Germans Do Consume
Is it really true that German workers’ and consumers’ appetite for shopping and consuming is repressed?
- It is true that Germany once had austerity, but it certainly does not have it now. Rather, it was from 2003 to 2007.
- Compared to the United States, which is taking a fiscal hit worth 2% of its annual GDP this year, German austerity was mild.
- Germany, due to the success of its labor market reforms of 2004, has growth in jobs and tax revenues.
- This allows the German government to gradually spend more, while not running significant deficits at the same time.
If only the Germans weren’t so stubbornly masochistic, if only German consumers would open their purses, and if only the German government were to end its obsession with austerity, Europe and the world would be better off.
This standard refrain can be heard at almost every European or global economic summit — and it is trumpeted on the front pages of many a European newspaper. Alas, those who sing that song the loudest rarely bother to check the logic of their arguments — or the facts.
It is true that Germany once had austerity, but it certainly does not have it now. From 2003 to 2007, the country reduced its fiscal deficit, adjusted for the business cycle and interest payments, by 3.3% of its annual GDP. That was equivalent to an average annual tightening of the fiscal reins by 0.65% of GDP.
By the standards of Greece, with a 4.5% annual tightening in the three years to 2012, and the United States, with a fiscal hit worth 2% of its annual GDP this year, German austerity was comparatively mild.
However, it is important for economic scorekeepers and columnists alike to take note of this simple and incontrovertible fact: Since 2008, Germany has not tightened the fiscal reins at all, except for the 2010 expiration of the small post-Lehman stimulus of 2009.
And what about the claim that the German government is caught in a spiral of savings and that German workers and consumers are refused the right to shop and consume? Again, there is no support for such claims in the numbers.
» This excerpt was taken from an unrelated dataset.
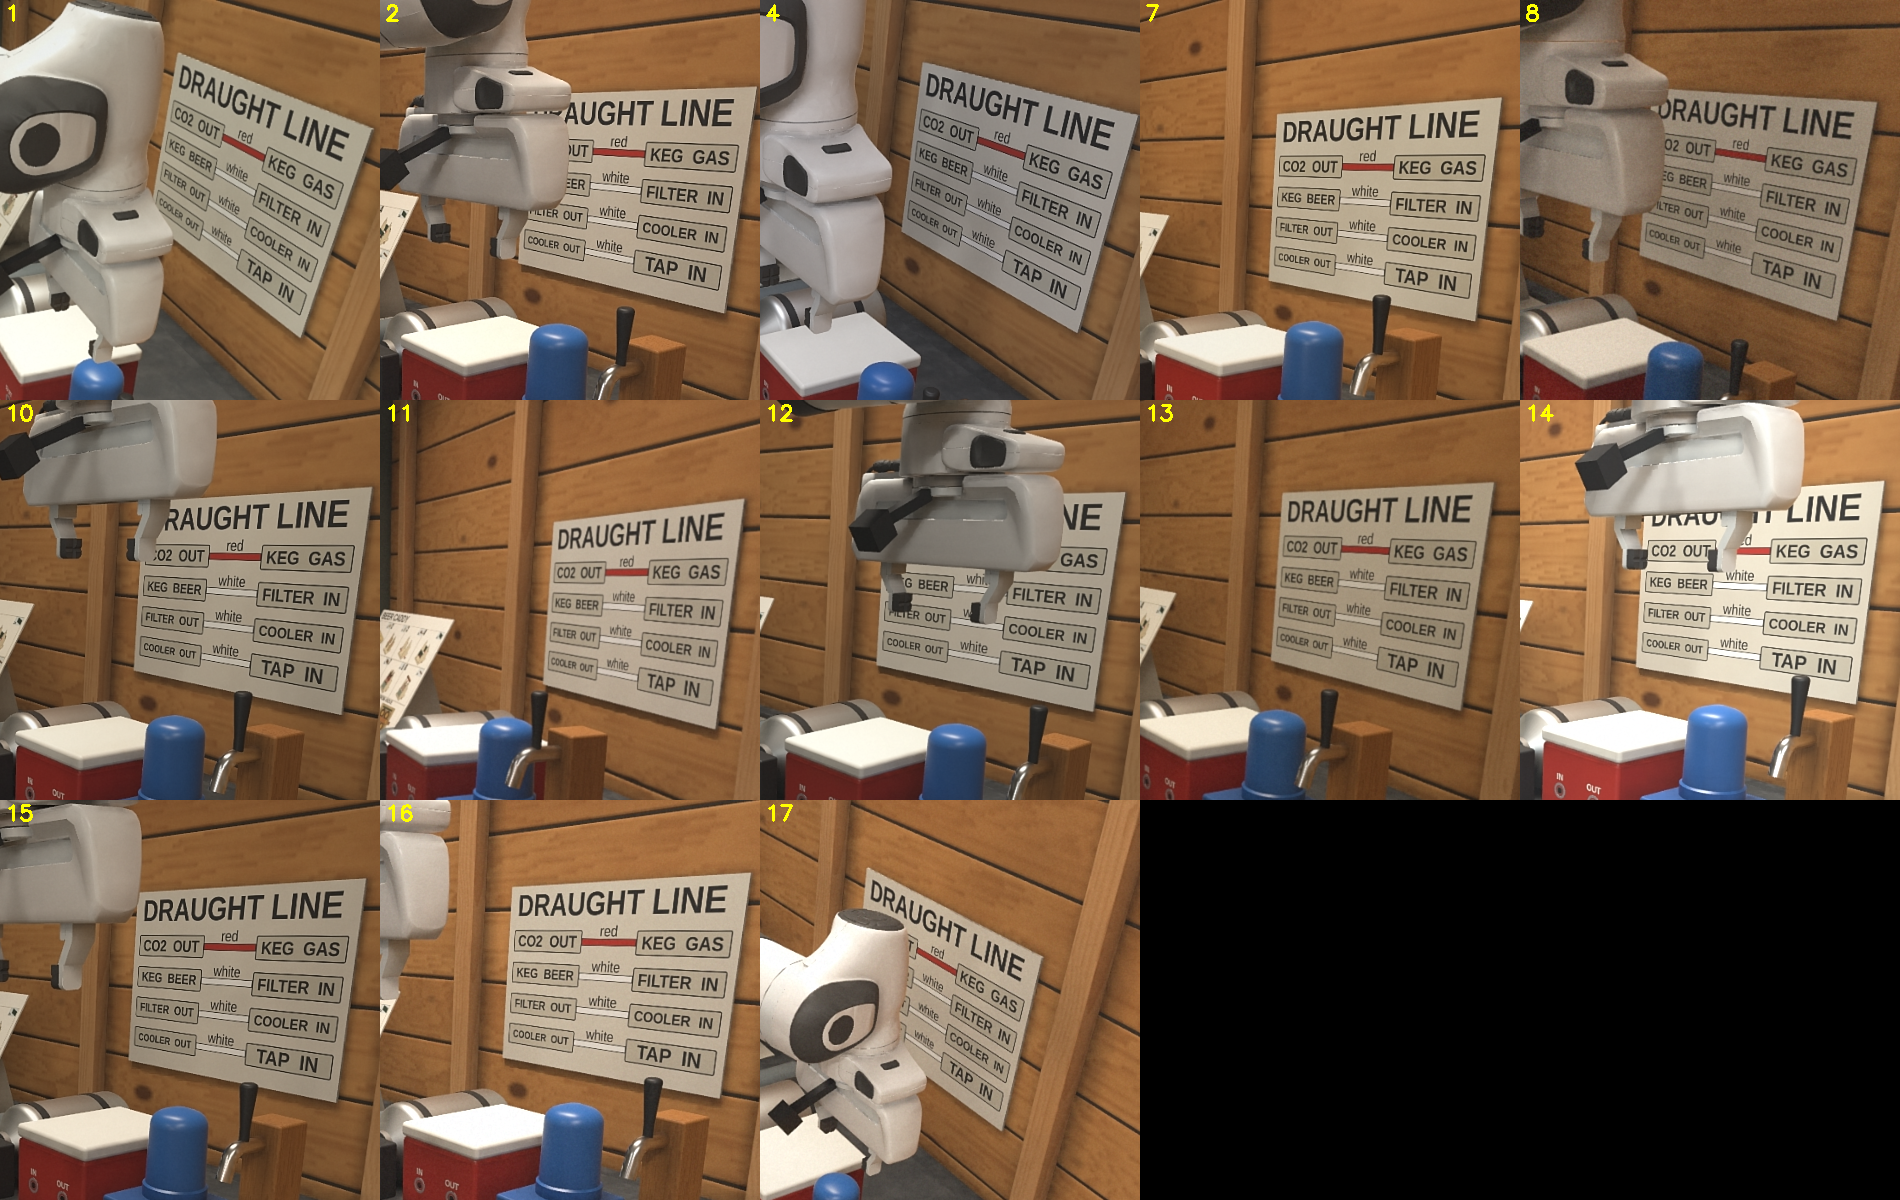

Over the last five years, German government consumption has expanded at an annual average rate of 2%. Hit by the post-Lehman recession, overall GDP increased by merely 0.75% per year at the same time.
To accuse the German government of not spending enough misses the point. The real story is that Germany, due to the success of its labor market reforms of 2004, has the growth in jobs and tax revenues that allows the government to gradually spend more, while not running significant deficits at the same time.
German consumers have a reputation for prudence. To some extent, that is correct. The last time they went on a reckless spending spree was more than 20 years ago. It took place in the immediate aftermath of Germany’s reunification and turned into a real estate bubble that went bust spectacularly.
But the absence of new excesses does not mean that Germans don’t spend money. As tourists, they crowd the beaches of the world. At home, they are spending their rising incomes on new homes. After a long dearth, residential construction orders have risen by a cumulative 40% over the last three years.
By and large, Germans have done it the right way round in the last ten years. They first fixed their labor market with the series of Agenda 2010 reforms which then-Chancellor Gerhard Schröder launched ten years ago, in March 2003.
When the labor market had recovered decisively and the economy had weathered the Lehman storm, Germans started to grant themselves higher wages and to spend the extra money. They can now afford it.
The outlook remains quite positive for German consumption. For example, the public sector trade union Ver.di struck a two-year wage deal for 800,000 workers in Germany’s public sector on March 8 with wage increases of 2.65% for the current year and 2.95% for 2014.
The deal is roughly in line with other recent wage agreements (for instance, a 3% increase for steel workers in 2013). I expect average wage increases per German worker to be just below 3% in 2013 — and a full 3% next year.
With gains in employment of around 1% (in mainly well-paid jobs) and inflation close to 1.5%, the real disposable income of Germans will likely rise by slightly more than 2% in both years. Even if the ever-so-prudent Germans do not reduce their savings rate, they do have plenty of money to spend.
Stronger German demand is one of the key stabilizing factors of the eurozone. Fortunately, 3% wage gains are still modest enough to not undermine the competitiveness of the German economy.